Lipid oxidation and modification of amyloid-β (Aβ) in vitro and in vivo.

Oxidative damage and amyloid-beta (A beta) protein misfolding are prominent features of Alzheimer's disease (AD). In vitro studies indicated a direct linkage between these two features, where lipid oxidation products augmented A beta misfolding. We tested this linkage further, mimicking specific conditions present in amyloid plaques. In vitro lipid oxidation and lipid modification of A beta were thus performed with elevated levels of copper or physiological levels of calcium. These in vitro experiments were then confirmed by in vivo immunohistochemical and chemical tagging of oxidative damage in brains from the PSAPP mouse model of AD. Our in vitro findings indicate that: 1) high levels of copper prevent lipid oxidation; 2) physiological concentrations of calcium reduce 4 hydroxy-2-nonenal (HNE) modification of A beta; and 3) anti-A beta and HNE antibody epitopes are differentially masked. In vivo we demonstrated increased lipid oxidation around plaques but 4) a lack of immunological colocalization of HNE-adducts with A beta.
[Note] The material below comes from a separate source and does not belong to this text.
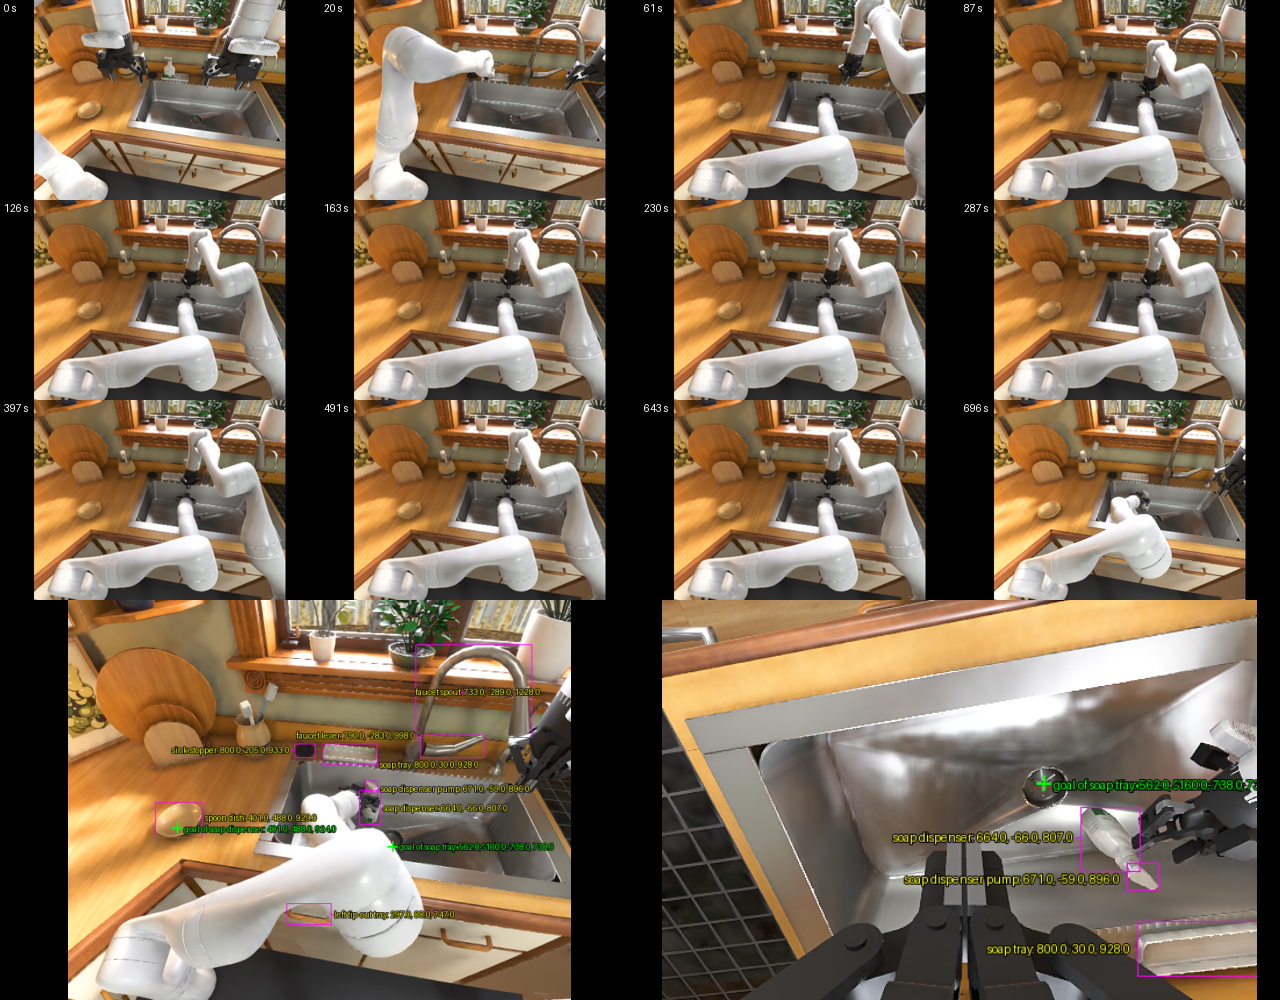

Thus, the lack of colocalization of A beta and HNE-adduct immunostaining is most likely due to a combination of metals inhibiting HNE modification of A beta, quenching lipid oxidation and a masking of HNE-A beta histopathology. However, other forms of oxidative damage colocalize with A beta in plaques, as demonstrated using a chemical method for identifying oxidative damage. Additionally, these findings suggest that HNE modification of A beta may affect therapeutic antibodies targeting the amino terminal of A beta and that metals effect on lipid oxidation and lipid modification of A beta could raise concerns on emerging anti-AD treatments with metal chelators.